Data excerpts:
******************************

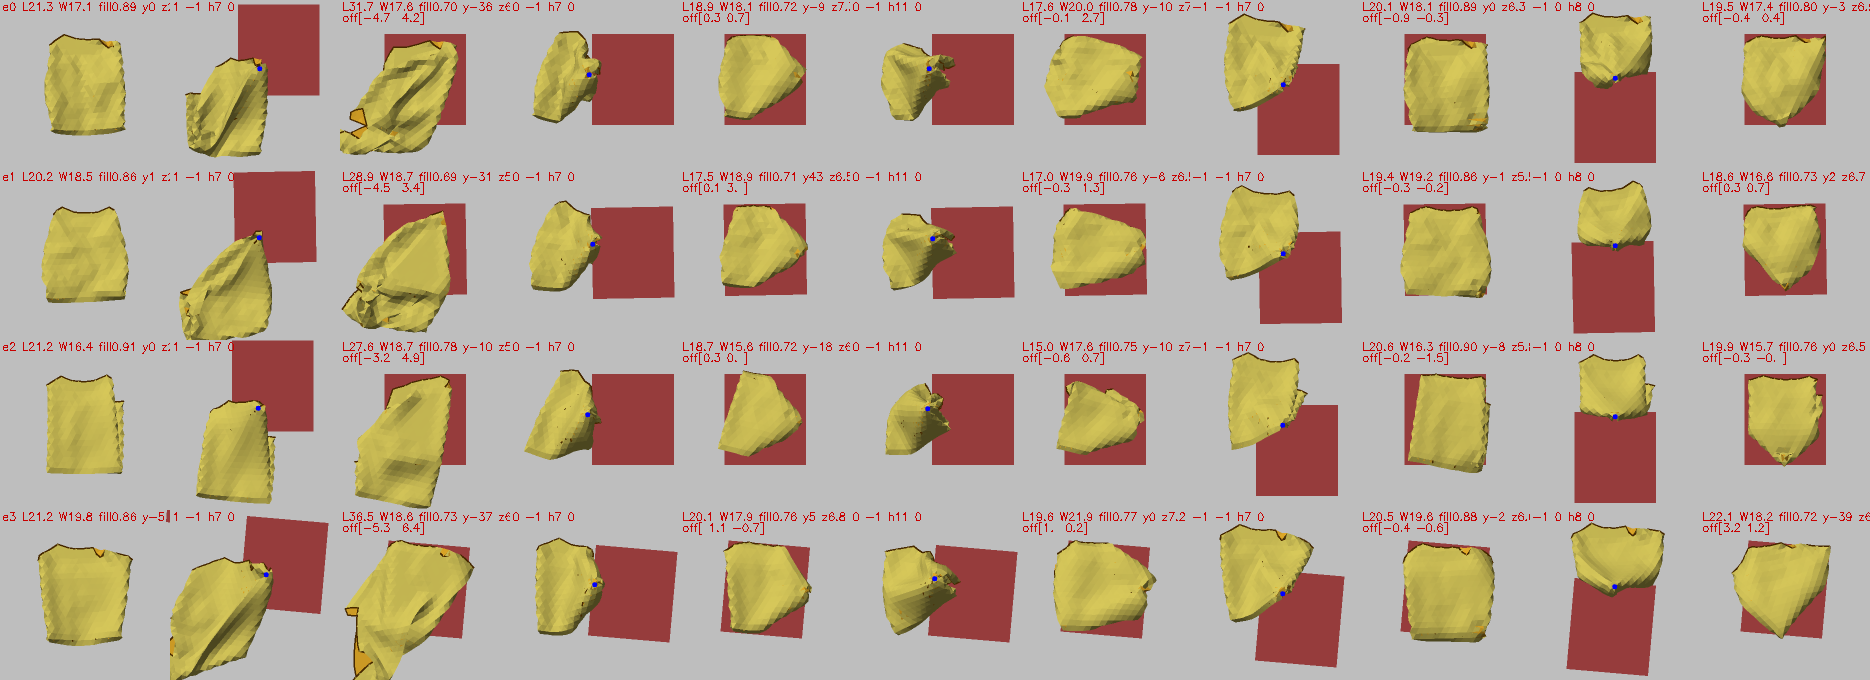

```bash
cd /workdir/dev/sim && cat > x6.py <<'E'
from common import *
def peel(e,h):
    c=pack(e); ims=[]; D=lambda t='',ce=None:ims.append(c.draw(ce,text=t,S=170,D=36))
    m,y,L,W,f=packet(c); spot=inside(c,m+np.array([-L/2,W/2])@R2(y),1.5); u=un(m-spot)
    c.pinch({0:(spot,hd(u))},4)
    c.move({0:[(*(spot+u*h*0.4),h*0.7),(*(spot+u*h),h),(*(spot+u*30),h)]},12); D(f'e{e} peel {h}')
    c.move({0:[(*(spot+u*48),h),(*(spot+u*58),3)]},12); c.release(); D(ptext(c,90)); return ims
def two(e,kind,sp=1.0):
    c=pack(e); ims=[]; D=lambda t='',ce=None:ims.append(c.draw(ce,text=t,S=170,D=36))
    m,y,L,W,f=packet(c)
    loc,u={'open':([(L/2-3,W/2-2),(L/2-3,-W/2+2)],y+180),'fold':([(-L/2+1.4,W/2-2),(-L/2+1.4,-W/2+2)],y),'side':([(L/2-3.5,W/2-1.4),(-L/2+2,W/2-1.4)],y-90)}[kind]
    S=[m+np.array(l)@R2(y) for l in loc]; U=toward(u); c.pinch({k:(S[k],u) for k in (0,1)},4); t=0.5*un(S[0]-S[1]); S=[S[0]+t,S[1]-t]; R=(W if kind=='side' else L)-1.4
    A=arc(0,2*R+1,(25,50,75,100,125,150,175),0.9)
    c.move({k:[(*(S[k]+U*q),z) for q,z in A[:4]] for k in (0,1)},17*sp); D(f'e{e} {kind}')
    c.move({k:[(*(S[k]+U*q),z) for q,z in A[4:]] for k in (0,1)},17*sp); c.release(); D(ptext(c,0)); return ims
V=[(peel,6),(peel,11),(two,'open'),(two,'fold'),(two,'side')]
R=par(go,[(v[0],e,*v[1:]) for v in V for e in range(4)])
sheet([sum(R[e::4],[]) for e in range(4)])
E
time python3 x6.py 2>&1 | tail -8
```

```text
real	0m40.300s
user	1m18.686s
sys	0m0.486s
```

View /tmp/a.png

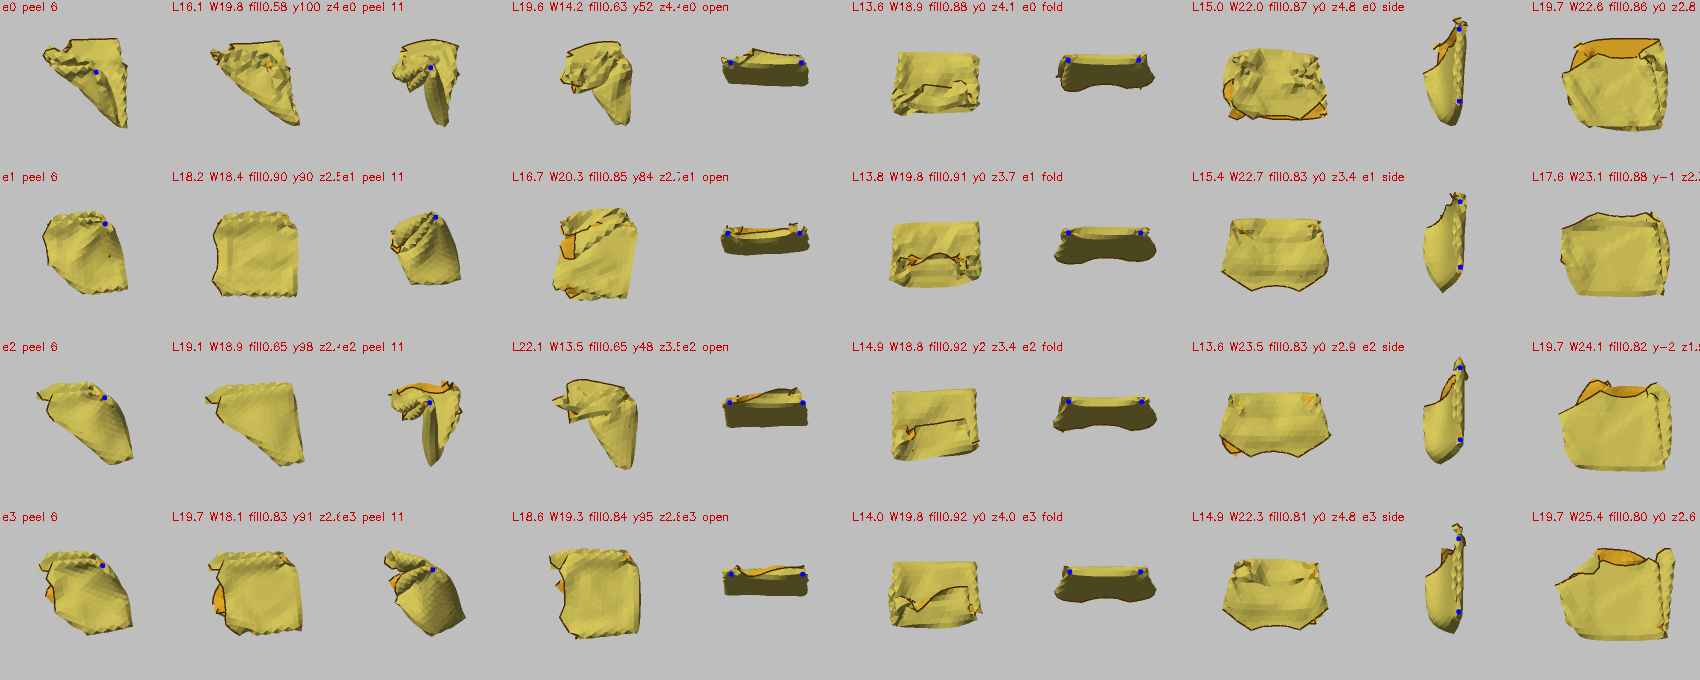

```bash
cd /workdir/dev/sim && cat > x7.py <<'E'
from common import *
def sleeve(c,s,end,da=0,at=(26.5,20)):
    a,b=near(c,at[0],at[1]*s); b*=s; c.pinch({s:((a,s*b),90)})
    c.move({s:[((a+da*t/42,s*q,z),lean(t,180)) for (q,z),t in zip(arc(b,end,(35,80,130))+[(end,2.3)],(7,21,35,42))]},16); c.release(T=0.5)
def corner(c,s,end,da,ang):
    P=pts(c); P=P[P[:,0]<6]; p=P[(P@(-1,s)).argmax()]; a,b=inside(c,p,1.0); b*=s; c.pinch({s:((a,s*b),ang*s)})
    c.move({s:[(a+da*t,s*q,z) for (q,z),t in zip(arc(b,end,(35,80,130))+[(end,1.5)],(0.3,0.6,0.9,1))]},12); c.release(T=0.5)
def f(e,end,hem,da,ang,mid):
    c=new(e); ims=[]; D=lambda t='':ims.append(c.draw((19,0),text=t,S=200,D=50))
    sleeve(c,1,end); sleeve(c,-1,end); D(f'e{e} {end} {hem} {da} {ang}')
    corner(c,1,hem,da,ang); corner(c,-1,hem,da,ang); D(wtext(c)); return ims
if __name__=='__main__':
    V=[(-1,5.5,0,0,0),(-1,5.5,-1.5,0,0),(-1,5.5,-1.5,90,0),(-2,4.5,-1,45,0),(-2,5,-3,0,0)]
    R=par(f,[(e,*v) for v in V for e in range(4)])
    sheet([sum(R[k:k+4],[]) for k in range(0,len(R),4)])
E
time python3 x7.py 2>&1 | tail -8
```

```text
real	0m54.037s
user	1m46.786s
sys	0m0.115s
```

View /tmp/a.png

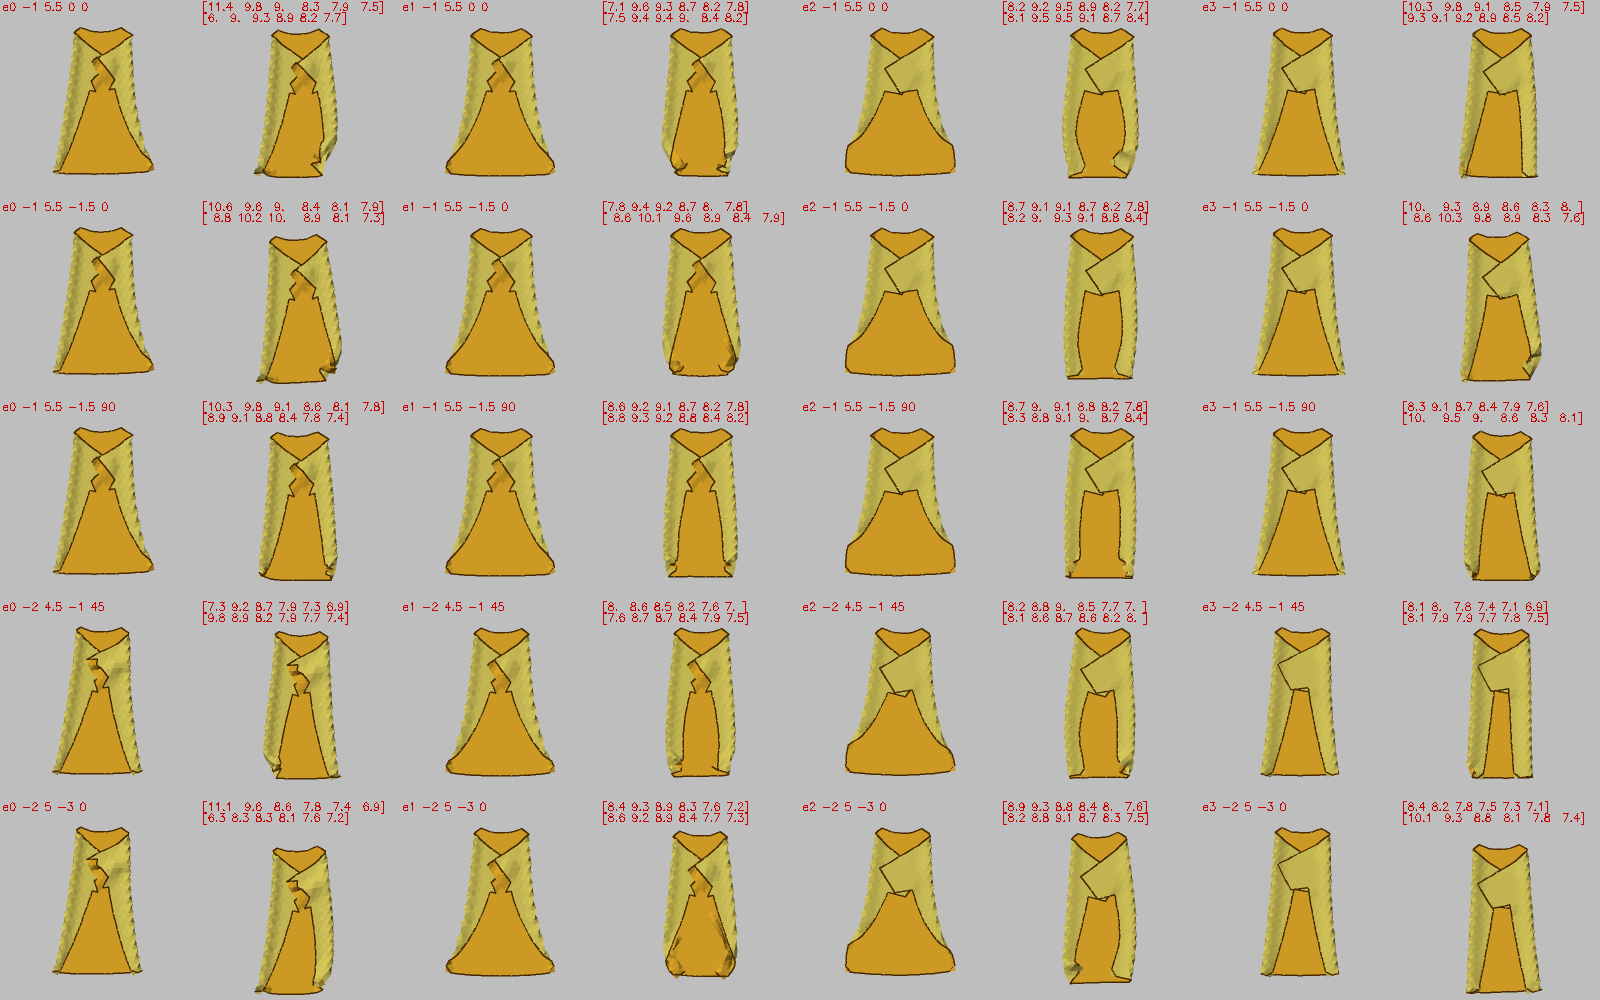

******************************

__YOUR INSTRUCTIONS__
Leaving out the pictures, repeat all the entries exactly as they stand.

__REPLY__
```bash
cd /workdir/dev/sim && cat > x6.py <<'E'
from common import *
def peel(e,h):
    c=pack(e); ims=[]; D=lambda t='',ce=None:ims.append(c.draw(ce,text=t,S=170,D=36))
    m,y,L,W,f=packet(c); spot=inside(c,m+np.array([-L/2,W/2])@R2(y),1.5); u=un(m-spot)
    c.pinch({0:(spot,hd(u))},4)
    c.move({0:[(*(spot+u*h*0.4),h*0.7),(*(spot+u*h),h),(*(spot+u*30),h)]},12); D(f'e{e} peel {h}')
    c.move({0:[(*(spot+u*48),h),(*(spot+u*58),3)]},12); c.release(); D(ptext(c,90)); return ims
def two(e,kind,sp=1.0):
    c=pack(e); ims=[]; D=lambda t='',ce=None:ims.append(c.draw(ce,text=t,S=170,D=36))
    m,y,L,W,f=packet(c)
    loc,u={'open':([(L/2-3,W/2-2),(L/2-3,-W/2+2)],y+180),'fold':([(-L/2+1.4,W/2-2),(-L/2+1.4,-W/2+2)],y),'side':([(L/2-3.5,W/2-1.4),(-L/2+2,W/2-1.4)],y-90)}[kind]
    S=[m+np.array(l)@R2(y) for l in loc]; U=toward(u); c.pinch({k:(S[k],u) for k in (0,1)},4); t=0.5*un(S[0]-S[1]); S=[S[0]+t,S[1]-t]; R=(W if kind=='side' else L)-1.4
    A=arc(0,2*R+1,(25,50,75,100,125,150,175),0.9)
    c.move({k:[(*(S[k]+U*q),z) for q,z in A[:4]] for k in (0,1)},17*sp); D(f'e{e} {kind}')
    c.move({k:[(*(S[k]+U*q),z) for q,z in A[4:]] for k in (0,1)},17*sp); c.release(); D(ptext(c,0)); return ims
V=[(peel,6),(peel,11),(two,'open'),(two,'fold'),(two,'side')]
R=par(go,[(v[0],e,*v[1:]) for v in V for e in range(4)])
sheet([sum(R[e::4],[]) for e in range(4)])
E
time python3 x6.py 2>&1 | tail -8
```

```text
real	0m40.300s
user	1m18.686s
sys	0m0.486s
```

View /tmp/a.png


```bash
cd /workdir/dev/sim && cat > x7.py <<'E'
from common import *
def sleeve(c,s,end,da=0,at=(26.5,20)):
    a,b=near(c,at[0],at[1]*s); b*=s; c.pinch({s:((a,s*b),90)})
    c.move({s:[((a+da*t/42,s*q,z),lean(t,180)) for (q,z),t in zip(arc(b,end,(35,80,130))+[(end,2.3)],(7,21,35,42))]},16); c.release(T=0.5)
def corner(c,s,end,da,ang):
    P=pts(c); P=P[P[:,0]<6]; p=P[(P@(-1,s)).argmax()]; a,b=inside(c,p,1.0); b*=s; c.pinch({s:((a,s*b),ang*s)})
    c.move({s:[(a+da*t,s*q,z) for (q,z),t in zip(arc(b,end,(35,80,130))+[(end,1.5)],(0.3,0.6,0.9,1))]},12); c.release(T=0.5)
def f(e,end,hem,da,ang,mid):
    c=new(e); ims=[]; D=lambda t='':ims.append(c.draw((19,0),text=t,S=200,D=50))
    sleeve(c,1,end); sleeve(c,-1,end); D(f'e{e} {end} {hem} {da} {ang}')
    corner(c,1,hem,da,ang); corner(c,-1,hem,da,ang); D(wtext(c)); return ims
if __name__=='__main__':
    V=[(-1,5.5,0,0,0),(-1,5.5,-1.5,0,0),(-1,5.5,-1.5,90,0),(-2,4.5,-1,45,0),(-2,5,-3,0,0)]
    R=par(f,[(e,*v) for v in V for e in range(4)])
    sheet([sum(R[k:k+4],[]) for k in range(0,len(R),4)])
E
time python3 x7.py 2>&1 | tail -8
```

```text
real	0m54.037s
user	1m46.786s
sys	0m0.115s
```

View /tmp/a.png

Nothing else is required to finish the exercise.